Hamburgs Verkehrssenator Anjes Tjarks (Bündnis 90/Die Grünen) im Interview.

Höhere Bußgelder für Raser und Falschparker - Tjarks zufrieden

Stand: 16.04.2021 19:50 Uhr

Die Verkehrsminister von Bund und Ländern haben sich am Freitag nach monatelangem Tauziehen auf einen neuen Bußgeldkatalog geeinigt.

Eine Verschärfung von Fahrverboten für Raser konnten die Grünen nicht durchsetzen, Hamburgs Verkehrssenator Anjes Tjarks (Grüne) ist dennoch zufrieden. "Wir bewerten die Einigung als sehr positiv, weil wir die Bußgelder in fast allen Kategorien stark anheben, um die Verkehrssicherheit erheblich zu verbessern", sagte der Senator im Gespräch mit dem Hamburg Journal. Die Verschärfung der Maßnahmen bei Fahren mit überhöhter Geschwindigkeit seien wichtig, denn dies sei Ursache Nummer eins bei Unfällen mit Toten und Schwerverletzten. Er lobte auch, dass Lkw nun höchstens mit Schrittgeschwindigkeit rechts abbiegen dürfen - ansonsten droht ein Bußgeld von 70 Euro.

"Überfällig und richtungsweisend"

Der künftige Katalog sei "ein überfälliger und richtungsweisender Schritt für mehr Sicherheit im Verkehr und die Mobilitätswende in Hamburg." Das Signal sei klar: "Wir wollen die Zahl der Unfälle reduzieren, indem sich die Verkehrsteilnehmer an die Regeln halten."

Der Katalog sieht in vielen Punkten massive Anhebungen der Bußgelder vor. Wann er in Kraft tritt, ist noch unklar.
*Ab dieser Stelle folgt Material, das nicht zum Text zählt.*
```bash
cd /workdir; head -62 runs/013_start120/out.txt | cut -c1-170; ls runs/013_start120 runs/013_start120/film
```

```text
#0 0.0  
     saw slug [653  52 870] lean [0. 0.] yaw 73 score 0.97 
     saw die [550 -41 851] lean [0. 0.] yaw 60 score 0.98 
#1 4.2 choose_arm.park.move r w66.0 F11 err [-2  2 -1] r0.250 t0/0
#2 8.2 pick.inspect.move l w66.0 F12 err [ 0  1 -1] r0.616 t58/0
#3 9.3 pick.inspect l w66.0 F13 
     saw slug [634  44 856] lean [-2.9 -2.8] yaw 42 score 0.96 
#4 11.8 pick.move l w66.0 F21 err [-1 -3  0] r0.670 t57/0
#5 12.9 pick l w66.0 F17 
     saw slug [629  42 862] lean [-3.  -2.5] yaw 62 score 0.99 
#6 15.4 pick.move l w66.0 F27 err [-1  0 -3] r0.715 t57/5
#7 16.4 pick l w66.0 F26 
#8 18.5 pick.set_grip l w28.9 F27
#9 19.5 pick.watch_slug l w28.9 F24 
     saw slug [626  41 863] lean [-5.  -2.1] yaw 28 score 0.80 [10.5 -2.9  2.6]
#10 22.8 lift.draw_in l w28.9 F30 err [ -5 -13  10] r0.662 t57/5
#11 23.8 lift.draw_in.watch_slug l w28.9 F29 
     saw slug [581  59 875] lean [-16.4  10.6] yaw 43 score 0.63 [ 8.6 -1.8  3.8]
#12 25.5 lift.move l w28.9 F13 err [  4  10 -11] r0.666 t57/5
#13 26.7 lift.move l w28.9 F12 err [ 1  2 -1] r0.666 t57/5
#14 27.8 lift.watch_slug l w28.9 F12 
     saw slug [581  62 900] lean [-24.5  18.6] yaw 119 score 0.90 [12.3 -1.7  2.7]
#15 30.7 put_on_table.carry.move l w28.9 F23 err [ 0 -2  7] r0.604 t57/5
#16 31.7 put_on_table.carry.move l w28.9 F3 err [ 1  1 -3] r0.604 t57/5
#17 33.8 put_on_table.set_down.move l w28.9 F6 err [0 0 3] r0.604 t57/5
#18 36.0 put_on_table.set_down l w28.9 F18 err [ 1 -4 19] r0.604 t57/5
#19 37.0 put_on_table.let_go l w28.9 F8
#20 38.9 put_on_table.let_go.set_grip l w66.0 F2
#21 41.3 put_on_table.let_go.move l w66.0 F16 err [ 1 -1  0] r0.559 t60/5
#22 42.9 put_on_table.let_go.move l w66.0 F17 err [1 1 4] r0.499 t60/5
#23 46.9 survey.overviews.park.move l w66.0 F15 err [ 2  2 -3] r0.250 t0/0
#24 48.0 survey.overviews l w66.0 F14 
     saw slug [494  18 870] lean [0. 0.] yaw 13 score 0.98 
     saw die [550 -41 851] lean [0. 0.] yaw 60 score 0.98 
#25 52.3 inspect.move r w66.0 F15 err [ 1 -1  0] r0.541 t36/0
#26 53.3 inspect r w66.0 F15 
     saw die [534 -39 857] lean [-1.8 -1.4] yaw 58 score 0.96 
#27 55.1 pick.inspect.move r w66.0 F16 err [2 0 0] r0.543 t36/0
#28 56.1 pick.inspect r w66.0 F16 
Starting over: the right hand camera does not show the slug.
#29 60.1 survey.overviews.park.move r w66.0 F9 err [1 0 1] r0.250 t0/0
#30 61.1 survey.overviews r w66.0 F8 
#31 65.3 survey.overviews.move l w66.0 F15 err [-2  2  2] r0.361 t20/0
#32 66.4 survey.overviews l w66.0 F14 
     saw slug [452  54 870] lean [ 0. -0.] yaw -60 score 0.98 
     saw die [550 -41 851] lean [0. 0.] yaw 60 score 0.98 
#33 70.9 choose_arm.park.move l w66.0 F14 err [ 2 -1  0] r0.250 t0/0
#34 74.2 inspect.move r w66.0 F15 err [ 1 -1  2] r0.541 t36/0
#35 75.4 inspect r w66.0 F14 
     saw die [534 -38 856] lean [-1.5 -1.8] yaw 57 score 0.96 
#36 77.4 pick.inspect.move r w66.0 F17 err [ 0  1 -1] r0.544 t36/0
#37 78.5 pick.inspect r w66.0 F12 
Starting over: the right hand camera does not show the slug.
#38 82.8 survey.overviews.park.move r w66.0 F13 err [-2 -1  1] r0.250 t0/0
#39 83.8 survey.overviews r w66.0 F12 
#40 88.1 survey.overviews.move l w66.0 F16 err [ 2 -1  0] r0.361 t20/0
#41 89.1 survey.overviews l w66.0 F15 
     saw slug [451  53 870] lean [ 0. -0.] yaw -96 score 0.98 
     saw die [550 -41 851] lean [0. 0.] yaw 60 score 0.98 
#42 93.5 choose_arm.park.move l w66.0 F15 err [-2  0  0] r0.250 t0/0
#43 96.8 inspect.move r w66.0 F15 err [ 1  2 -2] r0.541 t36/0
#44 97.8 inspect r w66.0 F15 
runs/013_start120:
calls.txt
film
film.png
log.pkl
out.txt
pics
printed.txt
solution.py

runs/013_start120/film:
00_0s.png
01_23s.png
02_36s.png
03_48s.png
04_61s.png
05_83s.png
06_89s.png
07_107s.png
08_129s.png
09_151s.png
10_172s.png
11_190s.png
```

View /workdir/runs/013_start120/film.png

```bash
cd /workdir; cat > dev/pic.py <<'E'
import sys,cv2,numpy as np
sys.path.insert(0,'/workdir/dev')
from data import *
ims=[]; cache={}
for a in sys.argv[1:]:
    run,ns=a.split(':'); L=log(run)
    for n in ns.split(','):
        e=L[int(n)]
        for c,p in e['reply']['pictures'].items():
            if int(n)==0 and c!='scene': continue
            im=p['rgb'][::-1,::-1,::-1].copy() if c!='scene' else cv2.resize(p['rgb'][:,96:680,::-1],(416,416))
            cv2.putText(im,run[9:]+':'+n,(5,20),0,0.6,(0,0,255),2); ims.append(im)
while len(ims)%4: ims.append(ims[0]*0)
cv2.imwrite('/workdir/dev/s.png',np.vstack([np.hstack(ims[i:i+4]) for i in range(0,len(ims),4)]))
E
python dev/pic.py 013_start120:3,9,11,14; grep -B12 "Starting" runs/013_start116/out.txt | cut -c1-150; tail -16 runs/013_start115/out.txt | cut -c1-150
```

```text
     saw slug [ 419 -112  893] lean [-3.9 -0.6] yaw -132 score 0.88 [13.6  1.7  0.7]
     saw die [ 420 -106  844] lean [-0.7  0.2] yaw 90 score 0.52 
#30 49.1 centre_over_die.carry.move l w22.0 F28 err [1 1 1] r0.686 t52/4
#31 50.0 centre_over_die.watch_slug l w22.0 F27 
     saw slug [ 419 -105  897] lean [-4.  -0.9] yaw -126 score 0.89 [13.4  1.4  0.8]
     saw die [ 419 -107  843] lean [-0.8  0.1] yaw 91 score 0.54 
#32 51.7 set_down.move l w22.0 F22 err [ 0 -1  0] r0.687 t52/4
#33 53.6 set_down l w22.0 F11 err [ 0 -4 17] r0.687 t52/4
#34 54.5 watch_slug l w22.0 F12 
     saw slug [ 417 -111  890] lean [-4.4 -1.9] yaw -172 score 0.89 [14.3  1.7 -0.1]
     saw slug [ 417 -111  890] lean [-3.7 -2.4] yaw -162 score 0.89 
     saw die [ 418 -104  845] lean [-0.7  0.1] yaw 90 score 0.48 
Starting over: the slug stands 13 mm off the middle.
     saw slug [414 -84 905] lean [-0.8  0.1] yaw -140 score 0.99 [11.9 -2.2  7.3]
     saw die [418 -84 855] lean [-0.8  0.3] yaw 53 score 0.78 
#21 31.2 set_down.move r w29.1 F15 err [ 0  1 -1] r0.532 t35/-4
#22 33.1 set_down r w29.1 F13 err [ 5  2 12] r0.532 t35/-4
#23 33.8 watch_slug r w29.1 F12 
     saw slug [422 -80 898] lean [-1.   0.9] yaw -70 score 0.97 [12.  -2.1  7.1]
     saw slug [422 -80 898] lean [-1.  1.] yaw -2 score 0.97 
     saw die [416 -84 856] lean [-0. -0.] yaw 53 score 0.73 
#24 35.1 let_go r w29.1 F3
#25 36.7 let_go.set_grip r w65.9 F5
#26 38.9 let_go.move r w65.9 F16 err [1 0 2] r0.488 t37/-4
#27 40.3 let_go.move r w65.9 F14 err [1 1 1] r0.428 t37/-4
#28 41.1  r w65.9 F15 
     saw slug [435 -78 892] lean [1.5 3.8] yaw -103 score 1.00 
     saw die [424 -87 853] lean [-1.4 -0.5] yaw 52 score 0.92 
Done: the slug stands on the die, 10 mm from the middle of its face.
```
Am 17. September soll sich der Bundesrat mit dem Thema befassen.

Eine Auswahl der geplanten Änderungen:

  • Der allgemeine Halt- und Parkverstoß wird anstatt wie bisher bis zu 15 Euro mit einem Verwarnungsgeld bis zu 55 Euro geahndet.
  • Wer unberechtigt auf einem Schwerbehinderten-Parkplatz parkt, muss mit einem Bußgeld von 55 statt wie bisher 35 Euro rechnen.
  • Wer eine Feuerwehrzufahrt zuparkt oder ein Rettungsfahrzeug behinder, muss mit 100 Euro Bußgeld rechnen.
  • Unberechtigtes Parken auf einem Parkplatz für Elektro- und Carsharing-Fahrzeuge kostet 55 Euro.
  • Lkw-Fahrende, die beim Rechtsabbiegen innerorts schneller als Schrittgeschwindigkeit fahren, werden mit 70 Euro zur Kasse gebeten.
  • Wer keine Rettungsgasse bildet oder diese selbst zum schnelleren Vorankommen nutzt, muss mit einem Bußgeld zwischen 200 und 320 Euro sowie einem Monat Fahrverbot rechnen.
  • Das Parken auf Geh- und Radwegen und Seitenstreifen wird statt bis zu 25 Euro mit bis zu 100 Euro Geldbuße geahndet.
  • Wer rast, muss mehr zahlen. Beispiel: 10 km/h zu schnell kosten künftig 30 statt 15 Euro.